Crosslinking improves the homogeneity of a U5.U2/U6 spliceosome complex. Image of S. pombe U5.U2/U6 complexes before (A) or after (B) crosslinking for 1.5 hours with 0.1% glutaraldehyde at 4°C. Scale bars, 100 nm. (C) Averages representing a common spliceosome view found when negatively stained. No crosslinking (upper), crosslinking (lower). Number of particles, lower right corner. Side length of panel, 56 nm.

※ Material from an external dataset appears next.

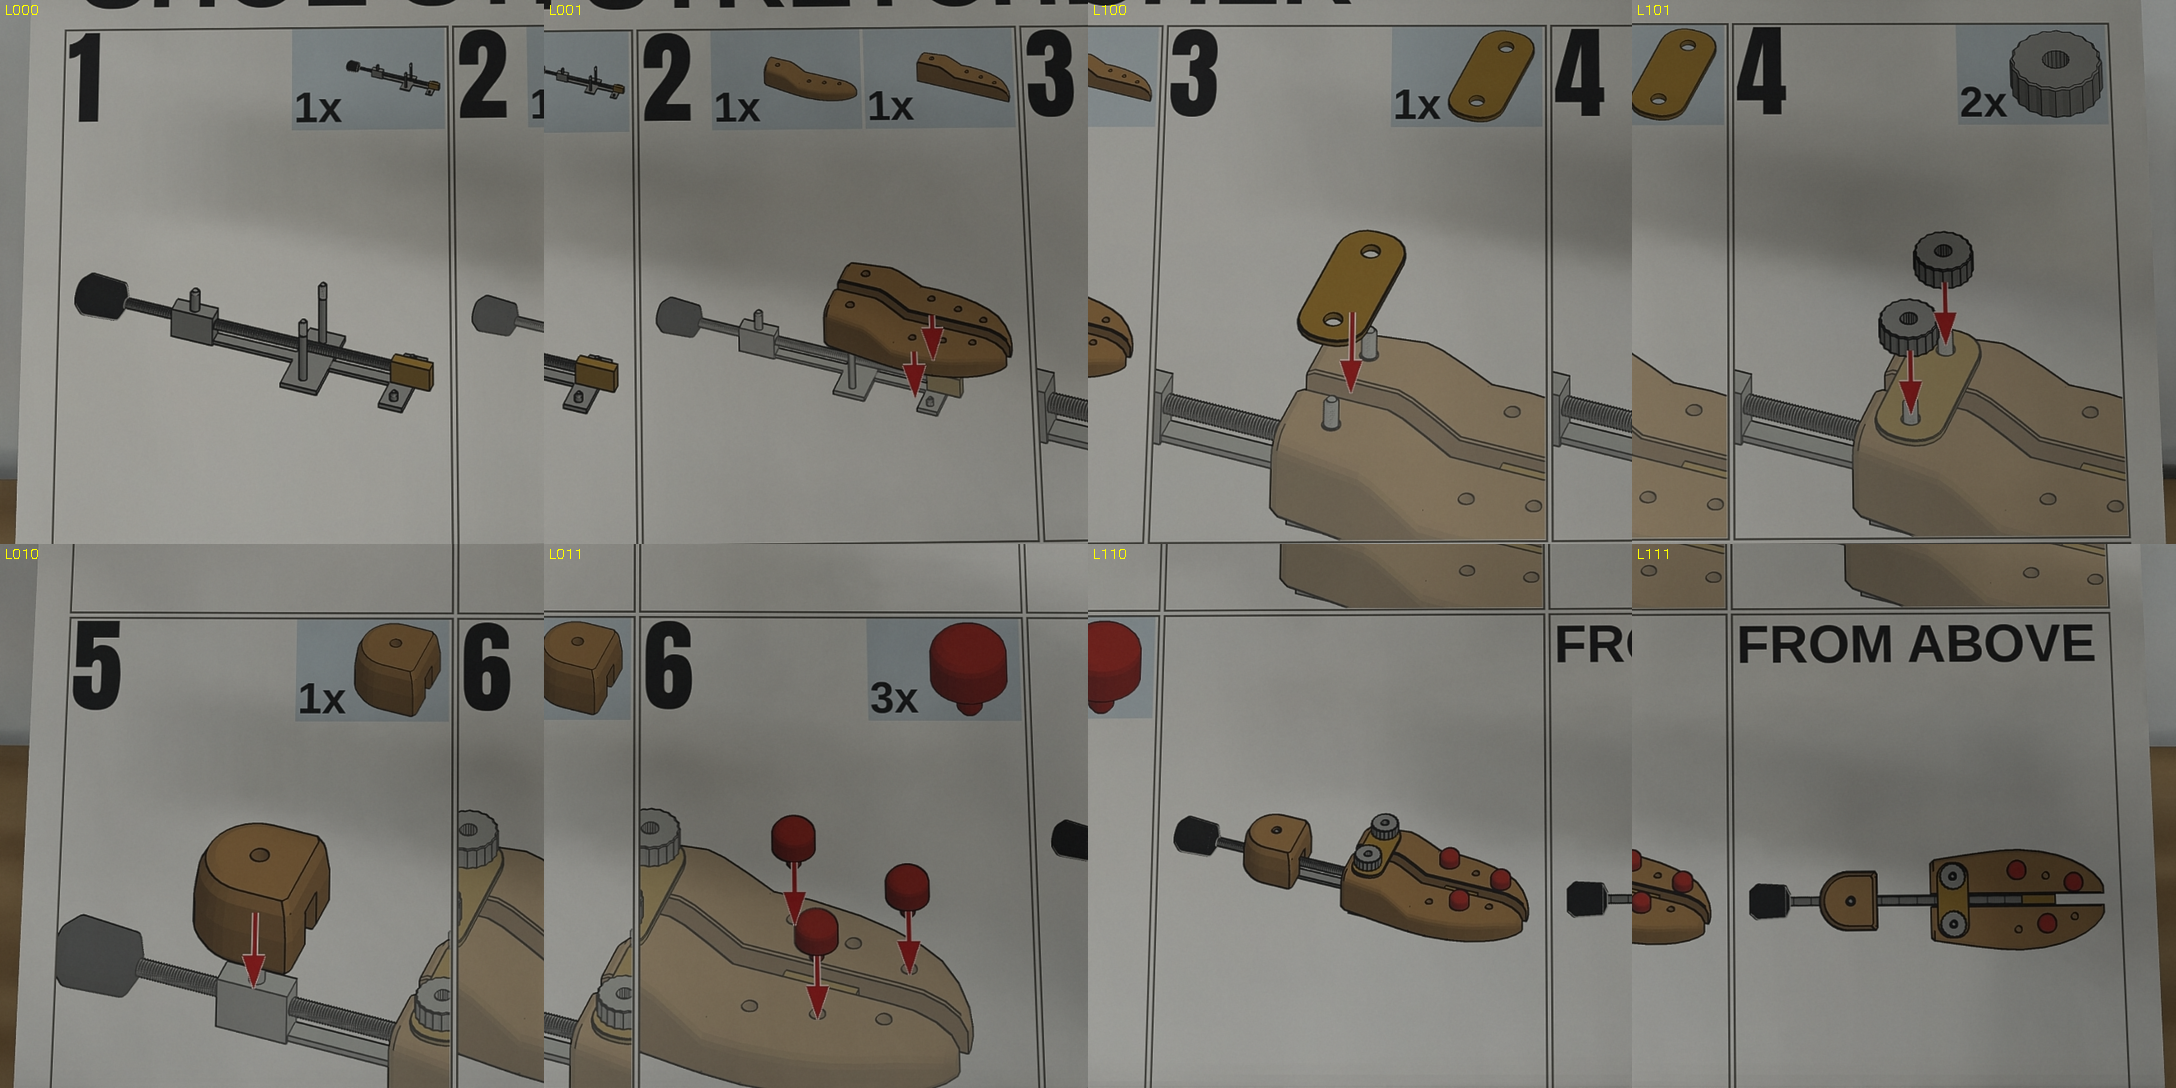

Averages were generated using the program Spider47.

Figure 5

GraFix can be used to improve both the compositional and structural homogeneity of purifications.74 A: A S. pombe U5.U2/U6 spliceosome purification was resolved in a 10–30% glycerol gradient. Immunoblot of fractions collected from bottom (30%) to top (10%) of gradient and probed with anti‐Cdc5 antibodies. The migration of fatty acid synthase (40S) collected from parallel gradients is indicated. B: Negatively stained image of spliceosomes found in fraction 7 collected from a 10–30% GraFix glycerol gradient that contains a 0–0.15% glutaraldehyde gradient. C: Negatively stained image of spliceosome particles pooled from fractions 6, 7, and 8 from the GraFix gradient described in B, buffer exchanged to remove glycerol, and concentrated using a Millipore Microcon centrifugal filter (100 kDa cut‐off). Estimated glutaraldehyde concentration in fractions 6‐8 is ∼0.1%. Scale bar, 100 nm.

Figure 6

DID‐Dyn2 labels are clearly visible in DID‐labeled S. pombe spliceosome complexes. (A‐B) Negatively stained images of S. pombe U5.U2/U6 spliceosome labeled with DID‐Dyn2.106 U5.U2/U6 particles tagged with Lea1‐DID1 (A) and Smg1‐DID1 (B). The rod‐shapes of the DID‐Dyn2 tag are easily visible in the raw images. White arrows highlight the position of a few of the DID‐Dyn2 rods. Scale bar, 50 nm.